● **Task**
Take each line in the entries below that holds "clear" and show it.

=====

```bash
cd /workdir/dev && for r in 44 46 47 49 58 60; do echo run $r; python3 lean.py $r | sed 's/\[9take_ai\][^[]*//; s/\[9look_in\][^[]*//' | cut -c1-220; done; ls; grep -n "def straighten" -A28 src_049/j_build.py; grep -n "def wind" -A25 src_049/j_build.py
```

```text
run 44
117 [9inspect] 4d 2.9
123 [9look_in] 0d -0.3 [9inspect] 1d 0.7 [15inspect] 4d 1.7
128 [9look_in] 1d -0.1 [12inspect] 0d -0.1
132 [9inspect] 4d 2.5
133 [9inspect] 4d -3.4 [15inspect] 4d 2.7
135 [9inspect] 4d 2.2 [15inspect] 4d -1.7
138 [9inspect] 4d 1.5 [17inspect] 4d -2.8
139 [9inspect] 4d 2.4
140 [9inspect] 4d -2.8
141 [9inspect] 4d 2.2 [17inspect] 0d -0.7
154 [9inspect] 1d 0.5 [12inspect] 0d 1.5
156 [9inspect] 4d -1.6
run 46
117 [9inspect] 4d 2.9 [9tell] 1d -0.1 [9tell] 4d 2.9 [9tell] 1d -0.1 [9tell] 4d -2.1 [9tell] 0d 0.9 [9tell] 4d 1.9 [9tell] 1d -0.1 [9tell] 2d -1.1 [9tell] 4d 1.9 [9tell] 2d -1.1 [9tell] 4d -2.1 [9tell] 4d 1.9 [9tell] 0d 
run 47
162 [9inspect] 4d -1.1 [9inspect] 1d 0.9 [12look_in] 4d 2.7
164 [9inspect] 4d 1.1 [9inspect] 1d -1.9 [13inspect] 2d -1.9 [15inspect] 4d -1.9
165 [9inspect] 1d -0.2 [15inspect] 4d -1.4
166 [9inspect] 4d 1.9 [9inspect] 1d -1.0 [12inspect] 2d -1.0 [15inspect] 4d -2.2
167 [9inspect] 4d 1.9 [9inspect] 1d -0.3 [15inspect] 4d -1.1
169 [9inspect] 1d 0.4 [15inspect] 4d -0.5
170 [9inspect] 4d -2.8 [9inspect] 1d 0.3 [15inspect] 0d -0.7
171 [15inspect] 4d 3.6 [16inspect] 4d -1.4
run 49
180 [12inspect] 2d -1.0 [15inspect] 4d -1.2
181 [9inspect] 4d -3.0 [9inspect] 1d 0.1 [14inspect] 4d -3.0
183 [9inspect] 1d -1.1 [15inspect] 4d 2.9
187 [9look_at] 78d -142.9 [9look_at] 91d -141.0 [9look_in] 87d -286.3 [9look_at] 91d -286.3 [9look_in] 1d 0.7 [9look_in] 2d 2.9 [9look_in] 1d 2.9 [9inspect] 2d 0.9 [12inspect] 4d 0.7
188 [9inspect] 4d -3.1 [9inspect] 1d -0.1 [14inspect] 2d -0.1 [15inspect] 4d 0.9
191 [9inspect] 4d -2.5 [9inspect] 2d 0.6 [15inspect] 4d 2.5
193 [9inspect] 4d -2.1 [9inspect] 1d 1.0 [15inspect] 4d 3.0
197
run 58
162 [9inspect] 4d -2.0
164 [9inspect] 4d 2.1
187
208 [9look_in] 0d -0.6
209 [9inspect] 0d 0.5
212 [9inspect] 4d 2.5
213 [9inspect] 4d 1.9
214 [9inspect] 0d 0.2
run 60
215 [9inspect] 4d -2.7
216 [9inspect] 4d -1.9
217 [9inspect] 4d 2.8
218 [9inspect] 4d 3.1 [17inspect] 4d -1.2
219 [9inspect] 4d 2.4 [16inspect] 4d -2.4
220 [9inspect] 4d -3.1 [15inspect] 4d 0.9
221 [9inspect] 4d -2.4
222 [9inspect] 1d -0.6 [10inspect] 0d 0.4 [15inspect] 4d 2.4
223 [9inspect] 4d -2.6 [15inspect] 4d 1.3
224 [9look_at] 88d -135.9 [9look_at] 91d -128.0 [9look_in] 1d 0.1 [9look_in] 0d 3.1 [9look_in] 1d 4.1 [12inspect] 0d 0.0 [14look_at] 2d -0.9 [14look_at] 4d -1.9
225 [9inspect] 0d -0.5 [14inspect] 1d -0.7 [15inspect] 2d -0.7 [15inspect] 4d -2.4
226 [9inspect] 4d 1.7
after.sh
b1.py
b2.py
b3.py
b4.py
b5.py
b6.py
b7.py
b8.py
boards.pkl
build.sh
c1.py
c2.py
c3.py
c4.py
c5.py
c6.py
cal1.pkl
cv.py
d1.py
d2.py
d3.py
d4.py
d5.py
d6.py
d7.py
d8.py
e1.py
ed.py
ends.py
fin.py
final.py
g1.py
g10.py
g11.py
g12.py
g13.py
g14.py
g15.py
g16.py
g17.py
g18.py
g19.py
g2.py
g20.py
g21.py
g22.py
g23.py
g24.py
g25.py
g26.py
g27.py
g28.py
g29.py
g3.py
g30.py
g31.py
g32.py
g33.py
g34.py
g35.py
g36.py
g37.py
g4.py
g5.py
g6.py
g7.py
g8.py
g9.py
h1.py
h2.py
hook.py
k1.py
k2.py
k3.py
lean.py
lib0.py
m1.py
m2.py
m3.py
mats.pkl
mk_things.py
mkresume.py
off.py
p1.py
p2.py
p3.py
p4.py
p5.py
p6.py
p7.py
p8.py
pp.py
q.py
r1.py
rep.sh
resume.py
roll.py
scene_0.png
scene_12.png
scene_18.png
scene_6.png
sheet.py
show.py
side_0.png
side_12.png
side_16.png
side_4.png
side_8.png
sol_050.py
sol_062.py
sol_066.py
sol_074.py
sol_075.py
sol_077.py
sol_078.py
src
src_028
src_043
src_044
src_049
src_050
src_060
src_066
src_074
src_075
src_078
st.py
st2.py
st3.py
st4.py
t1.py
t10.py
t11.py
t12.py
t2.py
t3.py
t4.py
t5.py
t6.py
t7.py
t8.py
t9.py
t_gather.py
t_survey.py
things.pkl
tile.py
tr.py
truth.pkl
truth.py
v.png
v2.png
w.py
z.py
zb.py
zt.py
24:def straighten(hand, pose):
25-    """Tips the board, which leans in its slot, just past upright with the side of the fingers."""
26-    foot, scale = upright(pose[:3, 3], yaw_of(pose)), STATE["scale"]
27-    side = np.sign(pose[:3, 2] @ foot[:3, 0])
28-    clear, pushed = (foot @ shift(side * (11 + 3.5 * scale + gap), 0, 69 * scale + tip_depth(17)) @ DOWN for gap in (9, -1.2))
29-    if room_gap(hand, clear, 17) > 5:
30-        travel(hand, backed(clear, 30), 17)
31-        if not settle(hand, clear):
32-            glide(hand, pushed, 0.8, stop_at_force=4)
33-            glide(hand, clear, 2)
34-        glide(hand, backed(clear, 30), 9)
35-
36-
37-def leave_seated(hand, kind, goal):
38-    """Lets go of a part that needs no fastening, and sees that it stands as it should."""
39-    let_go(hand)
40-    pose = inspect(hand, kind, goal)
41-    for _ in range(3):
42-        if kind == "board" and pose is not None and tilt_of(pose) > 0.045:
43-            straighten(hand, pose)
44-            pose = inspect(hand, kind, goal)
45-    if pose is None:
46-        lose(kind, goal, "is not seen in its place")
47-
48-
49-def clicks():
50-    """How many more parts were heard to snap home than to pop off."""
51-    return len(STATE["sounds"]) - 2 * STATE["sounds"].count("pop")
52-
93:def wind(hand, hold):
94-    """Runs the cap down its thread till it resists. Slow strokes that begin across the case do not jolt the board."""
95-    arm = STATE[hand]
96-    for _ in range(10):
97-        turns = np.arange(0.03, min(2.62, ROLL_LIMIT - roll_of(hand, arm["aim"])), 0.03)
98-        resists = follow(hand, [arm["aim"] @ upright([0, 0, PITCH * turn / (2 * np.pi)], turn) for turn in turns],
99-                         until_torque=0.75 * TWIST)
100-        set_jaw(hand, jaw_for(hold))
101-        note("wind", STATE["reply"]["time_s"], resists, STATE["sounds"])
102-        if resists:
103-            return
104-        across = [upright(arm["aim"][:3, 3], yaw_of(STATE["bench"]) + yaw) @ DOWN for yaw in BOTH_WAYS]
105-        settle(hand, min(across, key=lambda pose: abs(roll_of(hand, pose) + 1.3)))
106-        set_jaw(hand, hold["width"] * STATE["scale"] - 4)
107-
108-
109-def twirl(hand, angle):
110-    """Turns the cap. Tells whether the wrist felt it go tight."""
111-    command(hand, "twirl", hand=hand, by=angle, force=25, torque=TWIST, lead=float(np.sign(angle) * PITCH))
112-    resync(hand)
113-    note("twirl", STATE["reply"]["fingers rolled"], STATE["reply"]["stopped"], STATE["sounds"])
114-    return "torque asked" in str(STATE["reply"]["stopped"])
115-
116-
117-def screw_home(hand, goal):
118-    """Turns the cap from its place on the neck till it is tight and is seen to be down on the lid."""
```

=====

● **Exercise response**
28-    clear, pushed = (foot @ shift(side * (11 + 3.5 * scale + gap), 0, 69 * scale + tip_depth(17)) @ DOWN for gap in (9, -1.2))
29-    if room_gap(hand, clear, 17) > 5:
30-        travel(hand, backed(clear, 30), 17)
31-        if not settle(hand, clear):
33-            glide(hand, clear, 2)
34-        glide(hand, backed(clear, 30), 9)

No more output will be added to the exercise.